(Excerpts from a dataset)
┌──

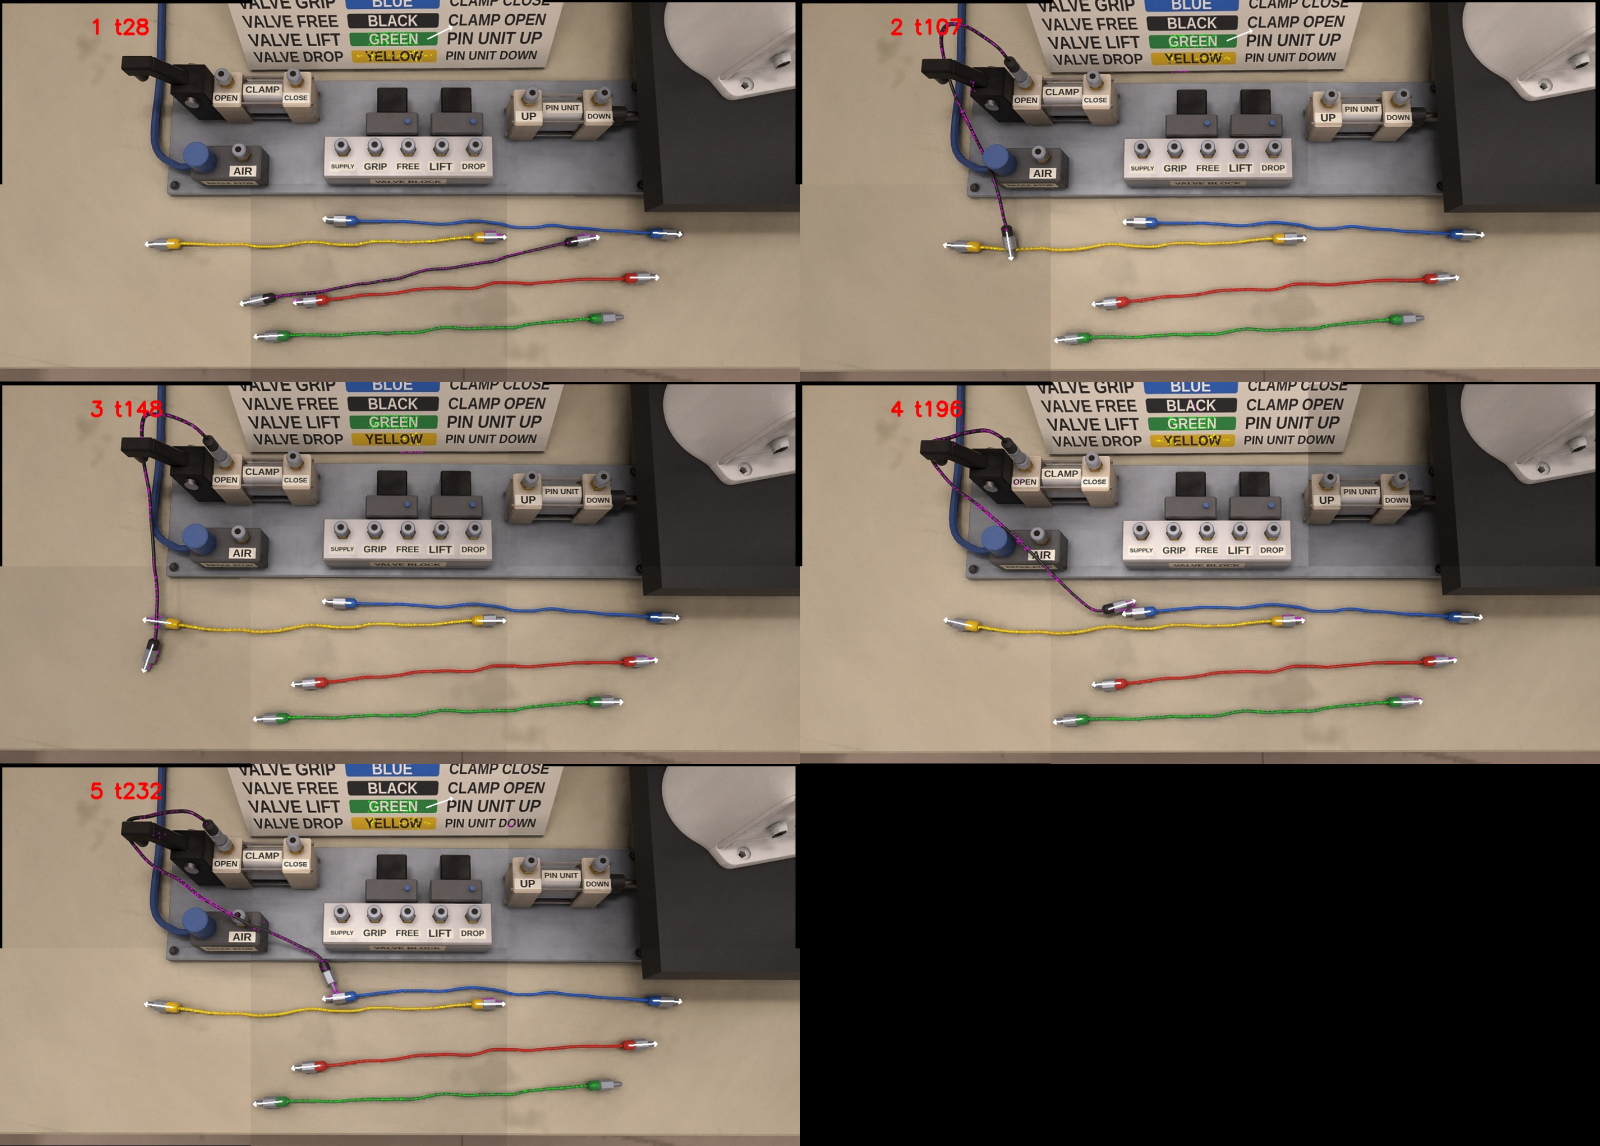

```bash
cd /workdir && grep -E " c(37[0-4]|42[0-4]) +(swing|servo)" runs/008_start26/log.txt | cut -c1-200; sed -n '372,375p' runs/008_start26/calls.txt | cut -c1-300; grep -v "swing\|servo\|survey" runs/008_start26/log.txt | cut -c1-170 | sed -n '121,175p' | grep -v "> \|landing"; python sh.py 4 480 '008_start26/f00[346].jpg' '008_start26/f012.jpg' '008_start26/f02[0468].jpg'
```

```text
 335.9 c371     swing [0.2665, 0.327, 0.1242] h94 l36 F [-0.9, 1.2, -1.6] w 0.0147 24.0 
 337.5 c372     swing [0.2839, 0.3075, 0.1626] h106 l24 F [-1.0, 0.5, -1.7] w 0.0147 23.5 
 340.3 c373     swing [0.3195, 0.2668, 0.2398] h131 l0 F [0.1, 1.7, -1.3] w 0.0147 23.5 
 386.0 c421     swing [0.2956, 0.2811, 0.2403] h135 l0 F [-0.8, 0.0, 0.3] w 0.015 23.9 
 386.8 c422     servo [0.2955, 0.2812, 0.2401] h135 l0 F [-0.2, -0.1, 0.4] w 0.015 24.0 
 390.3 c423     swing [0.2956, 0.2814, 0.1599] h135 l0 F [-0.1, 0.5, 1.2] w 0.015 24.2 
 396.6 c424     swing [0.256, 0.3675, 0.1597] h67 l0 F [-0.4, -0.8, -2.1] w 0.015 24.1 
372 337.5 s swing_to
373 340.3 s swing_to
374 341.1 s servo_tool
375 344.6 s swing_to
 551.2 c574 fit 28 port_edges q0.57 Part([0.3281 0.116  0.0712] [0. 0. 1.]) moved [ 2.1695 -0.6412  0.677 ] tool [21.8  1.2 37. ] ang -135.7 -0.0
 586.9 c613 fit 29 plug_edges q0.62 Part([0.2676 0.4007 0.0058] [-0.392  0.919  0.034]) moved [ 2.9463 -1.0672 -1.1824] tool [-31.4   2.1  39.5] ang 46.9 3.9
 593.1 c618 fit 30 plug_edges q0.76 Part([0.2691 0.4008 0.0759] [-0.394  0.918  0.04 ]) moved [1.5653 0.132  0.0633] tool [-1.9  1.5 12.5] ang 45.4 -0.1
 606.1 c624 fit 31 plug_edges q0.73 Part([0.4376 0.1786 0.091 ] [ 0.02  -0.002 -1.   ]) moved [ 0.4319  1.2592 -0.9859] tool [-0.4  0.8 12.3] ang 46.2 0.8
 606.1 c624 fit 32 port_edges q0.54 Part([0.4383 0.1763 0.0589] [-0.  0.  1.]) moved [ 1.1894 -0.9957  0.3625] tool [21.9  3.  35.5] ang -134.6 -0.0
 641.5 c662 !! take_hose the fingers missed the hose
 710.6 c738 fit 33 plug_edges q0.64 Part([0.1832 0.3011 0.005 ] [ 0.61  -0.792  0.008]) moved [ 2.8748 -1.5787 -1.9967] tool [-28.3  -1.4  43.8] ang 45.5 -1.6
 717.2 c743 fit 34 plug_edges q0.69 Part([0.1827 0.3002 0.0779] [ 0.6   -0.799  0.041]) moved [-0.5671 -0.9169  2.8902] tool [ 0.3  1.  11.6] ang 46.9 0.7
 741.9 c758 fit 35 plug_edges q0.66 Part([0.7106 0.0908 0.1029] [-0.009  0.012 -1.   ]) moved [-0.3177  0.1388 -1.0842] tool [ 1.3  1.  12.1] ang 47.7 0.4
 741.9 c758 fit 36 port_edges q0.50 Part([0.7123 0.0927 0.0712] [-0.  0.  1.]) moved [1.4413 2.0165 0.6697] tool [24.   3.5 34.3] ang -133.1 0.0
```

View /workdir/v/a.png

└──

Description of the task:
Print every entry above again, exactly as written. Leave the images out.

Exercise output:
```bash
cd /workdir && grep -E " c(37[0-4]|42[0-4]) +(swing|servo)" runs/008_start26/log.txt | cut -c1-200; sed -n '372,375p' runs/008_start26/calls.txt | cut -c1-300; grep -v "swing\|servo\|survey" runs/008_start26/log.txt | cut -c1-170 | sed -n '121,175p' | grep -v "> \|landing"; python sh.py 4 480 '008_start26/f00[346].jpg' '008_start26/f012.jpg' '008_start26/f02[0468].jpg'
```

```text
 335.9 c371     swing [0.2665, 0.327, 0.1242] h94 l36 F [-0.9, 1.2, -1.6] w 0.0147 24.0 
 337.5 c372     swing [0.2839, 0.3075, 0.1626] h106 l24 F [-1.0, 0.5, -1.7] w 0.0147 23.5 
 340.3 c373     swing [0.3195, 0.2668, 0.2398] h131 l0 F [0.1, 1.7, -1.3] w 0.0147 23.5 
 386.0 c421     swing [0.2956, 0.2811, 0.2403] h135 l0 F [-0.8, 0.0, 0.3] w 0.015 23.9 
 386.8 c422     servo [0.2955, 0.2812, 0.2401] h135 l0 F [-0.2, -0.1, 0.4] w 0.015 24.0 
 390.3 c423     swing [0.2956, 0.2814, 0.1599] h135 l0 F [-0.1, 0.5, 1.2] w 0.015 24.2 
 396.6 c424     swing [0.256, 0.3675, 0.1597] h67 l0 F [-0.4, -0.8, -2.1] w 0.015 24.1 
372 337.5 s swing_to
373 340.3 s swing_to
374 341.1 s servo_tool
375 344.6 s swing_to
 551.2 c574 fit 28 port_edges q0.57 Part([0.3281 0.116  0.0712] [0. 0. 1.]) moved [ 2.1695 -0.6412  0.677 ] tool [21.8  1.2 37. ] ang -135.7 -0.0
 586.9 c613 fit 29 plug_edges q0.62 Part([0.2676 0.4007 0.0058] [-0.392  0.919  0.034]) moved [ 2.9463 -1.0672 -1.1824] tool [-31.4   2.1  39.5] ang 46.9 3.9
 593.1 c618 fit 30 plug_edges q0.76 Part([0.2691 0.4008 0.0759] [-0.394  0.918  0.04 ]) moved [1.5653 0.132  0.0633] tool [-1.9  1.5 12.5] ang 45.4 -0.1
 606.1 c624 fit 31 plug_edges q0.73 Part([0.4376 0.1786 0.091 ] [ 0.02  -0.002 -1.   ]) moved [ 0.4319  1.2592 -0.9859] tool [-0.4  0.8 12.3] ang 46.2 0.8
 606.1 c624 fit 32 port_edges q0.54 Part([0.4383 0.1763 0.0589] [-0.  0.  1.]) moved [ 1.1894 -0.9957  0.3625] tool [21.9  3.  35.5] ang -134.6 -0.0
 641.5 c662 !! take_hose the fingers missed the hose
 710.6 c738 fit 33 plug_edges q0.64 Part([0.1832 0.3011 0.005 ] [ 0.61  -0.792  0.008]) moved [ 2.8748 -1.5787 -1.9967] tool [-28.3  -1.4  43.8] ang 45.5 -1.6
 717.2 c743 fit 34 plug_edges q0.69 Part([0.1827 0.3002 0.0779] [ 0.6   -0.799  0.041]) moved [-0.5671 -0.9169  2.8902] tool [ 0.3  1.  11.6] ang 46.9 0.7
 741.9 c758 fit 35 plug_edges q0.66 Part([0.7106 0.0908 0.1029] [-0.009  0.012 -1.   ]) moved [-0.3177  0.1388 -1.0842] tool [ 1.3  1.  12.1] ang 47.7 0.4
 741.9 c758 fit 36 port_edges q0.50 Part([0.7123 0.0927 0.0712] [-0.  0.  1.]) moved [1.4413 2.0165 0.6697] tool [24.   3.5 34.3] ang -133.1 0.0
```

View /workdir/v/a.png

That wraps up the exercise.